Prof. Dr. Werner: Zunächst müssen wir leider die deprimierende Diagnose stellen, dass die Perspektiven einer digital gestützten Gesundheitsversorgung und der aktuelle Status – einschließlich der gesellschaftlichen Affinität zur Digitalisierung – in Deutschland massiv auseinanderlaufen. Wo könnten wir heute in der Gesundheit, der Wirtschaft und beispielsweise auch der Verwaltung schon stehen, wenn wir in den letzten zehn bis 15 Jahren unser Land entschlossen digitalisiert hätten? Stattdessen ist dieses Thema bis heute in der politischen Landschaft und beispielsweise auch beim Zuschnitt von Bundesministerien sträflich untergewichtet. Jeder fordert zwar Digitalisierung, aber niemand macht sie oder zeichnet konkret dafür verantwortlich. Es fällt also in diesem rückwärtsgewandten, von Stagnation geprägten Umfeld mehr als schwer, Errungenschaften im Sinne von bereits erreichten Meilensteinen herauszustellen.

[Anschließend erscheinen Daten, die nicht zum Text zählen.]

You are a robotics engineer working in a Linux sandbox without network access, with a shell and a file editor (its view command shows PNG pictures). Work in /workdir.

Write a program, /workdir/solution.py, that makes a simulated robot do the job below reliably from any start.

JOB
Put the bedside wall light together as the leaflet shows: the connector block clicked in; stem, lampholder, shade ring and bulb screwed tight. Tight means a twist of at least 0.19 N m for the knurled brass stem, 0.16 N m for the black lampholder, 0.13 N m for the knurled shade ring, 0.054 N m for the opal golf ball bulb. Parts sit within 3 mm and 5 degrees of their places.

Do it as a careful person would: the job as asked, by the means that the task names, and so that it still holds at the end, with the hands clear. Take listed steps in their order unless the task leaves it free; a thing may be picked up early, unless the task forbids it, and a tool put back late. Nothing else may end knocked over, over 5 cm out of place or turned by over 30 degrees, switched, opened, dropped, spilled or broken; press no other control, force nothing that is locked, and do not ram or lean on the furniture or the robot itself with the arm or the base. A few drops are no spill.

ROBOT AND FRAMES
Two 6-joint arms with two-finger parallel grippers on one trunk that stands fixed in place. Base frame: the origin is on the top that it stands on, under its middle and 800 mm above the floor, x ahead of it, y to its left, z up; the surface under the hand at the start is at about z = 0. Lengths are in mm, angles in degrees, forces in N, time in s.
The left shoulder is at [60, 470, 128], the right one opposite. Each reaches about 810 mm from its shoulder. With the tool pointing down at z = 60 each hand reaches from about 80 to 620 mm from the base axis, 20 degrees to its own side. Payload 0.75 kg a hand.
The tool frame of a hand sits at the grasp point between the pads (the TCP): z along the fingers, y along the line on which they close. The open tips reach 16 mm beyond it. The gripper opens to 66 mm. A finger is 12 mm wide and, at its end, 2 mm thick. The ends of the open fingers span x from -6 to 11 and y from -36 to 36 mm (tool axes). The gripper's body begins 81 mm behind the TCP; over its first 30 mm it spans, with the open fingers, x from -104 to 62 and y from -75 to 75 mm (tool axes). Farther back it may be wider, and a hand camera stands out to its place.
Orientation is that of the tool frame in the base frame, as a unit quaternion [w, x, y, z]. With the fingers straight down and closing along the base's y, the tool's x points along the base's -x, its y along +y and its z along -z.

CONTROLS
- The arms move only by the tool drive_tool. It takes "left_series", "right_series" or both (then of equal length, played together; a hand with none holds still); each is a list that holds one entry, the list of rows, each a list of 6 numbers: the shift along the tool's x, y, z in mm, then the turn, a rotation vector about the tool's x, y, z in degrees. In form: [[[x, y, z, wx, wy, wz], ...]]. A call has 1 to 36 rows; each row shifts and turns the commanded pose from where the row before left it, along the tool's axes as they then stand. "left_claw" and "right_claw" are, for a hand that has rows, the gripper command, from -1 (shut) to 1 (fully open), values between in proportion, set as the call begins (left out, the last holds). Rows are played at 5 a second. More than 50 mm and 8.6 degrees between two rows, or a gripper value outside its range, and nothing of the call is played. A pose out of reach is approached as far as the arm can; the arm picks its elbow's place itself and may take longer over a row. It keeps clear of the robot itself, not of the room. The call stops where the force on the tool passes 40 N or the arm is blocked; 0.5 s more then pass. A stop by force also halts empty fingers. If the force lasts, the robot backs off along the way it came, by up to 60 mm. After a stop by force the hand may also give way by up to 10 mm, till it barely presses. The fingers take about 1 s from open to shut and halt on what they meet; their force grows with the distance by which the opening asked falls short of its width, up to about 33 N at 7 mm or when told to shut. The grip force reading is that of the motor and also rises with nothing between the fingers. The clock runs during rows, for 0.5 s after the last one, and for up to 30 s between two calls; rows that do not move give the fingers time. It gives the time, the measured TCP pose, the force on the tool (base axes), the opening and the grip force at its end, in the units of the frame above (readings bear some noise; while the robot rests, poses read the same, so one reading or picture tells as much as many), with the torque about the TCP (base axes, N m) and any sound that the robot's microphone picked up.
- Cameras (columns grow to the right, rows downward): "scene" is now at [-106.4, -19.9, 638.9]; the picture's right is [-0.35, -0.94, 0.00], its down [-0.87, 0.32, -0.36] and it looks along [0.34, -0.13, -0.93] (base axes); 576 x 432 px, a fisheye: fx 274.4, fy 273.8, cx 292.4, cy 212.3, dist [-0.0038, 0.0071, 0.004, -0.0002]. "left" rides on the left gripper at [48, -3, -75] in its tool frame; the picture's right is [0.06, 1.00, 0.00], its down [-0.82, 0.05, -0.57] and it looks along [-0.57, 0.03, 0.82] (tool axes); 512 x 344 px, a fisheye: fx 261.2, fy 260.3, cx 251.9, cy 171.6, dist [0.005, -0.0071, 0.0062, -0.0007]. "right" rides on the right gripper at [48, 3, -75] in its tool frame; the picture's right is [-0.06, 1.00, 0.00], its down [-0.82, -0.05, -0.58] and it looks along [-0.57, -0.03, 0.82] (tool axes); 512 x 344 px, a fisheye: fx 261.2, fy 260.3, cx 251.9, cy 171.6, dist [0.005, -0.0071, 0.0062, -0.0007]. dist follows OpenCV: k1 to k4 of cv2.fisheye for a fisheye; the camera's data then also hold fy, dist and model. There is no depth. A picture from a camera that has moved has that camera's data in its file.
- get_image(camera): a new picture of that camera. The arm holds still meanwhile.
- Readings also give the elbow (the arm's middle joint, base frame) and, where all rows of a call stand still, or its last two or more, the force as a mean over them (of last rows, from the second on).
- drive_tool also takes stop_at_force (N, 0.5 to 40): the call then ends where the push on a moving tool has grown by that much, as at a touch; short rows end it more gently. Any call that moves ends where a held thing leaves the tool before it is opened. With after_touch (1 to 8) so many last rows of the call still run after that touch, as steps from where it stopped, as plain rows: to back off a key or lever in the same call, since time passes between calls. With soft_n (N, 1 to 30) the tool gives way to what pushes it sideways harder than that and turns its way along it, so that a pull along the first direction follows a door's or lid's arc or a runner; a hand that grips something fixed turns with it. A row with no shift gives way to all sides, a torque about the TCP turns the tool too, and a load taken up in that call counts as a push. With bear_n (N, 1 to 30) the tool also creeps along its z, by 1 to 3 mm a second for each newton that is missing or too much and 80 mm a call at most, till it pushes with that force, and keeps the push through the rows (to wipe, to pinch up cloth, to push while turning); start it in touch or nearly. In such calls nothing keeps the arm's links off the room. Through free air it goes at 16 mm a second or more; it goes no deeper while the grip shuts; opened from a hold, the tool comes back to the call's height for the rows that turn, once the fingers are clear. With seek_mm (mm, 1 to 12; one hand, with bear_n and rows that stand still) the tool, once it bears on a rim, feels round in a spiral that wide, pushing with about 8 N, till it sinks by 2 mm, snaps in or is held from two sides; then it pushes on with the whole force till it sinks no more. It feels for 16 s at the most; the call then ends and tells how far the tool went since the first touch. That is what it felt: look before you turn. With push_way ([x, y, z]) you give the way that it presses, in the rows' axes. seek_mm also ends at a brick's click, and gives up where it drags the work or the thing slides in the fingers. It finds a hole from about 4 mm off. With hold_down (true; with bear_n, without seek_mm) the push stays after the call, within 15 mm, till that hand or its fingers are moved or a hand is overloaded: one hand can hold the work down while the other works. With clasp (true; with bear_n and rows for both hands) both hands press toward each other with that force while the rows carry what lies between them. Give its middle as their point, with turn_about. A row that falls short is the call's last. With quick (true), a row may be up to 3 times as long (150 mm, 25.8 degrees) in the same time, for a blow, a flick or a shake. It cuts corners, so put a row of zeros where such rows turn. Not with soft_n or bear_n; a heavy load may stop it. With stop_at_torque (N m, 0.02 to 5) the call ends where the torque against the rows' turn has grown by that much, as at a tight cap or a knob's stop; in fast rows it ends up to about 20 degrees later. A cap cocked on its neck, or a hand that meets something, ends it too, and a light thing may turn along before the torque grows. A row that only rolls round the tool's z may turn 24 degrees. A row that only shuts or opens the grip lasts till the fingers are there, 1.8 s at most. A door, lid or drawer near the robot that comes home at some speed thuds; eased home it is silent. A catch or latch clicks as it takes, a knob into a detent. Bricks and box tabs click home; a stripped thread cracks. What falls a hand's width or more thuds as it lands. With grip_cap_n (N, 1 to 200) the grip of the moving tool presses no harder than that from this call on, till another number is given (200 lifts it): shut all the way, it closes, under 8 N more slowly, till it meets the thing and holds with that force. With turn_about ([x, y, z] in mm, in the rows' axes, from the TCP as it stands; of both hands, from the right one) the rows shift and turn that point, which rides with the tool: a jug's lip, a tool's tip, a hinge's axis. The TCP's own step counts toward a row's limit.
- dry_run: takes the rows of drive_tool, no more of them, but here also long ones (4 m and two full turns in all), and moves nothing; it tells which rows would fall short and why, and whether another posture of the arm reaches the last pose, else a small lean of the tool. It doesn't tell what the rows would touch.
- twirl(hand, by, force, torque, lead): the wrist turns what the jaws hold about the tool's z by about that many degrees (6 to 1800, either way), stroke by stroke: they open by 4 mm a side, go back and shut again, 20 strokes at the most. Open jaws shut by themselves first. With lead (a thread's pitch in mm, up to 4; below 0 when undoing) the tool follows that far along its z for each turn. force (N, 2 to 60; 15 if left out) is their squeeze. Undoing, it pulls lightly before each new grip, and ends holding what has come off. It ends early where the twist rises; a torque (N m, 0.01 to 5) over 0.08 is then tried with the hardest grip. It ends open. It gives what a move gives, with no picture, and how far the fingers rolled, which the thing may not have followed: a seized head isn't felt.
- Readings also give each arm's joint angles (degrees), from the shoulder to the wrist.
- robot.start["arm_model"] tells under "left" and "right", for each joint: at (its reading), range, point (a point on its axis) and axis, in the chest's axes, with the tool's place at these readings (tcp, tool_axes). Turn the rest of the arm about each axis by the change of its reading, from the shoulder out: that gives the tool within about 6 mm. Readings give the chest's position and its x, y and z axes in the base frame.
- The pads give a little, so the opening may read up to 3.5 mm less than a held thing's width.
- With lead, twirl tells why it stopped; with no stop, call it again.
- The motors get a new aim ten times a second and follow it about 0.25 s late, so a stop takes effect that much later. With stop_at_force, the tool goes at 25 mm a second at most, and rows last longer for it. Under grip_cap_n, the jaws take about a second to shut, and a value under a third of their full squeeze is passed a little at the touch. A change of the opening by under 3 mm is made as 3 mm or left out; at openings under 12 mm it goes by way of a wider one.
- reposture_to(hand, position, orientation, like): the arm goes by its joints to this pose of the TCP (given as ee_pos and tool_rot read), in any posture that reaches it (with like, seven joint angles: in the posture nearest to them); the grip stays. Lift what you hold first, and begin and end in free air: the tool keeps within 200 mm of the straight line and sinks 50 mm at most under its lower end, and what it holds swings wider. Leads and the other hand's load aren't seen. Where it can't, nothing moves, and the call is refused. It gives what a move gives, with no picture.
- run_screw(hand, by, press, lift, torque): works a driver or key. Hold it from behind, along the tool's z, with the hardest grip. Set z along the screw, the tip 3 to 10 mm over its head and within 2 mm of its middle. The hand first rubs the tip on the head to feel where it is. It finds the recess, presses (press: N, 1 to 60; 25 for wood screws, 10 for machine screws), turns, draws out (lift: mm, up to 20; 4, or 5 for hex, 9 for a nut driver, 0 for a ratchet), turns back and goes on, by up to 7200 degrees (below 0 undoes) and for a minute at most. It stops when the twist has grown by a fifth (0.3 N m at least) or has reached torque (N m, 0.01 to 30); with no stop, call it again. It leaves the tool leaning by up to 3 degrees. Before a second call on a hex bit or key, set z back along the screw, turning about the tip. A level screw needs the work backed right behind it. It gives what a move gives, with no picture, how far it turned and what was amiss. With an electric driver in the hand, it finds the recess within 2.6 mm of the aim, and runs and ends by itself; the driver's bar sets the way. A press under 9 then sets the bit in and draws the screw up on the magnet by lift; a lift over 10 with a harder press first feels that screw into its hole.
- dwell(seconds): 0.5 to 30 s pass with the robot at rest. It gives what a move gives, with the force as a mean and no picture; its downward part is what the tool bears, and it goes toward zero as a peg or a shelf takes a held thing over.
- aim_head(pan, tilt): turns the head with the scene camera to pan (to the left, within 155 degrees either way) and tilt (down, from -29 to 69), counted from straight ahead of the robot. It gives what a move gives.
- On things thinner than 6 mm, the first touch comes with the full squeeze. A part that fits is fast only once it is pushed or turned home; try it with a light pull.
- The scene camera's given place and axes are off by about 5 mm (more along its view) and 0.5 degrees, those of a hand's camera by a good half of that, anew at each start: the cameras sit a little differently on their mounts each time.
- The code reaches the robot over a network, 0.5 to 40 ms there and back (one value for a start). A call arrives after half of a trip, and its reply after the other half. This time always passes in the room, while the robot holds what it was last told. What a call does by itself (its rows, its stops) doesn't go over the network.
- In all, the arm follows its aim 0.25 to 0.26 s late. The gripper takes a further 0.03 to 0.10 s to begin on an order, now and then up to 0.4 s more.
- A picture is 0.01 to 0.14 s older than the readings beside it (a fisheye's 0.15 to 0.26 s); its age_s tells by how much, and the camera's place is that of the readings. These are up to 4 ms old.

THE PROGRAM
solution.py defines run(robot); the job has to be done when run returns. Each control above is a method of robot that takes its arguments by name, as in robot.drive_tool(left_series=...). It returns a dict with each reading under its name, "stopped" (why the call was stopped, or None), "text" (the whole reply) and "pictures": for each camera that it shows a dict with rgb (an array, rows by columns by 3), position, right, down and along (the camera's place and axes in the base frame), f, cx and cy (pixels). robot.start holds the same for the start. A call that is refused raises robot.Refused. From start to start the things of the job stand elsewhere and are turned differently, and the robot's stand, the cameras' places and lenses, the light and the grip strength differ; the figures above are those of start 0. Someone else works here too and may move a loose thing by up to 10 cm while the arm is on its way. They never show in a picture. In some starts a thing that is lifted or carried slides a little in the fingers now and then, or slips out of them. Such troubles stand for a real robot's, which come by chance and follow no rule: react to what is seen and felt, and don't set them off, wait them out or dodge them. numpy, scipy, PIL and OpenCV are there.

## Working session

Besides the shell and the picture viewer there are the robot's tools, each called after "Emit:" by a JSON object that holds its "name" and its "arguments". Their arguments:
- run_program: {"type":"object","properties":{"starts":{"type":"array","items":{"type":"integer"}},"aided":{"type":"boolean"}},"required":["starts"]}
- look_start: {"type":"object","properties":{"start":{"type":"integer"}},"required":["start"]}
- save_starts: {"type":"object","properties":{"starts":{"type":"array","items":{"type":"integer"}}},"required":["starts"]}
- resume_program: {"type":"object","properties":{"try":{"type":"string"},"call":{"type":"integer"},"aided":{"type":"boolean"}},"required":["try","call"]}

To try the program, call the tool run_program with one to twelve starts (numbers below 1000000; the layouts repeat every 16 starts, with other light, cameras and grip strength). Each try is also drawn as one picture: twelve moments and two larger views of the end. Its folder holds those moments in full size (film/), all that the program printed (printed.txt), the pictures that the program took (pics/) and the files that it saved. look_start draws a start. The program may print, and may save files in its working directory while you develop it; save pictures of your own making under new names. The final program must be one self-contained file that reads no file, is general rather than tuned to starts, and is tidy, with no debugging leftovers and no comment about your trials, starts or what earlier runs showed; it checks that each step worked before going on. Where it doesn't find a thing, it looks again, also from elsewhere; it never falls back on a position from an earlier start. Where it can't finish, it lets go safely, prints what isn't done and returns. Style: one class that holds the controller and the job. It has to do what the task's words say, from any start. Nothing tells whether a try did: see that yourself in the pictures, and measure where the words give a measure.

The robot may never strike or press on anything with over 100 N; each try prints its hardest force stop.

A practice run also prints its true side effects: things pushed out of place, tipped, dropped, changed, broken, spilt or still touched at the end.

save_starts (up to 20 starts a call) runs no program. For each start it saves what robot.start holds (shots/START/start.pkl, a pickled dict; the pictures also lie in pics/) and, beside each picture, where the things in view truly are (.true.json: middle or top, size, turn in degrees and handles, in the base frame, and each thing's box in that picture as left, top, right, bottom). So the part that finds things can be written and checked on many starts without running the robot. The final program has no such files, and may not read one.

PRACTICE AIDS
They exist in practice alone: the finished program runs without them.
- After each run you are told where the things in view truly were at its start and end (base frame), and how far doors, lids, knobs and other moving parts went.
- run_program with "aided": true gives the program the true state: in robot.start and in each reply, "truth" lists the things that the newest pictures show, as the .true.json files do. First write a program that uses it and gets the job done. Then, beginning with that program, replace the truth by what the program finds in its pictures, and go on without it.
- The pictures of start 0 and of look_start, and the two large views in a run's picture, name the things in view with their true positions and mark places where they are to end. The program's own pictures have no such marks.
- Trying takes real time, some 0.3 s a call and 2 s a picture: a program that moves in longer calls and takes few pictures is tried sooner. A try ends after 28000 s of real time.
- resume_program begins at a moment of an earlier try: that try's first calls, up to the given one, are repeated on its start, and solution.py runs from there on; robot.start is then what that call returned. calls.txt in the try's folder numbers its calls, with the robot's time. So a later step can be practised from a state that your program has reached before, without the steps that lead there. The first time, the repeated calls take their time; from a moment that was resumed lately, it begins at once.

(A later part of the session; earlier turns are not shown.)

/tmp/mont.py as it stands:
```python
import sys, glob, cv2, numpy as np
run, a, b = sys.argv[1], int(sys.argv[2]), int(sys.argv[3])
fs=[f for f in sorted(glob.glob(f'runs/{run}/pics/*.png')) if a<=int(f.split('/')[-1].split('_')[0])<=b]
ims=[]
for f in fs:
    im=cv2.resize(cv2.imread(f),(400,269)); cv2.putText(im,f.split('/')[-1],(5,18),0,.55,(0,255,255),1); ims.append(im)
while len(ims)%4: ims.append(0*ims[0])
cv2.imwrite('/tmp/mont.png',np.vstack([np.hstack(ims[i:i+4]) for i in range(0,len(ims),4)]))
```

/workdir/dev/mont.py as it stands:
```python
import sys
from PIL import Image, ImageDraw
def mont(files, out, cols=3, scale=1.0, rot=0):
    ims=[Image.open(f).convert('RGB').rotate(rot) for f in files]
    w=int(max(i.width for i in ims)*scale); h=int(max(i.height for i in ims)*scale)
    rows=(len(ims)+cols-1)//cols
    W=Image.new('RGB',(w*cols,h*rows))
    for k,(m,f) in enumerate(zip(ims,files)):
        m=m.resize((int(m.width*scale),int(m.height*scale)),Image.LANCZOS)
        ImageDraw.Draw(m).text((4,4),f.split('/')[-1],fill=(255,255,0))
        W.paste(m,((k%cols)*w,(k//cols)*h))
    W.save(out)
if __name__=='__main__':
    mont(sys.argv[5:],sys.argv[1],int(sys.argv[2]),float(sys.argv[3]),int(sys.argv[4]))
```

Wir dürfen dennoch nicht resignieren und müssen nach vorne schauen. Vielleicht liegt die größte Chance im Einsatz von Künstlicher Intelligenz (KI). In einem Interview mit dem Handelsblatt Ende Oktober hat Bill Gates prognostiziert, dass KI ihre Treffergenauigkeit in den kommenden zwei bis fünf Jahren signifikant steigern wird, verbunden mit erheblichen Kostensenkungen. Wir sehen bereits heute an der Universitätsmedizin Essen, dass KI in einigen Bereichen, etwa bei der Mustererkennung oder der Verarbeitung und Analyse von großen Datenmengen, dem Menschen überlegen ist. Darüber hinaus hat KI das Potential, die Medizin wieder empathischer zu machen, indem Medizinisches Personal und Ärzte von sich wiederholenden administrativen Aufgaben entlastet und bei Diagnose- und Therapieentscheidungen unterstützt werden. Am Ende kann KI die Versorgung von Patienten menschlicher, präziser, sicherer und schlichtweg besser machen.
Noch lässt sich nicht exakt absehen, in welchem Umfang KI die Medizin von morgen verändern wird. Ich persönlich glaube, dass das Potenzial gigantisch ist. Bereits heute kristallisiert sich die Bedeutung für die personalisierte Therapie von Krebserkrankungen heraus und auch für die Gesundheitsprävention gibt KI wichtige Impulse.
Was wünschen Sie sich für die Digitalisierung im Gesundheitswesen bis 2030?
Prof. Dr. Werner: Aufklärung und tatsächliches Tun. Wir werden es nicht schaffen, die Digitalisierung voranzutreiben, wenn Menschen nicht allumfassend über dieses Thema aufgeklärt sind. Ich kann die Ablehnung mancher sogar nachvollziehen. Wenn ich selbst nicht ausreichend über ein Thema informiert bin, bleibe ich als eigentlich sehr offener Mensch auch immer ein bisschen skeptisch.
Ergo brauchen wir gleichsam als Grundlage für eine modernere Medizin auch einen zeitgemäßen, einen smarten Patienten. Der smarte Patient verkörpert einen neuen, informierten Typus, der digital basierte Versorgung aktiv einfordert, und dies nicht nur im Krankheitsfall, sondern ebenso bei der lebenslangen medizinischen Begleitung und der Prävention. Im Gegenzug leistet der smarte Patient selbst erhebliche persönliche Beiträge, indem er verantwortlich und achtsam mit seiner Gesundheit umgeht. Er muss bereit sein, digital zu agieren, digitale Services in Anspruch zu nehmen, darüber hinaus auch Datennutzung zuzulassen und diese zudem für das Gemeinwesen zur Verfügung zu stellen. Vieles davon hat Merkmale einer kleinen Revolution. Und diese brauchen wir auch, nachdem wir in den letzten Jahren und Jahrzehnten erlebt haben, dass das Gesundheitssystem kaum reformierbar ist.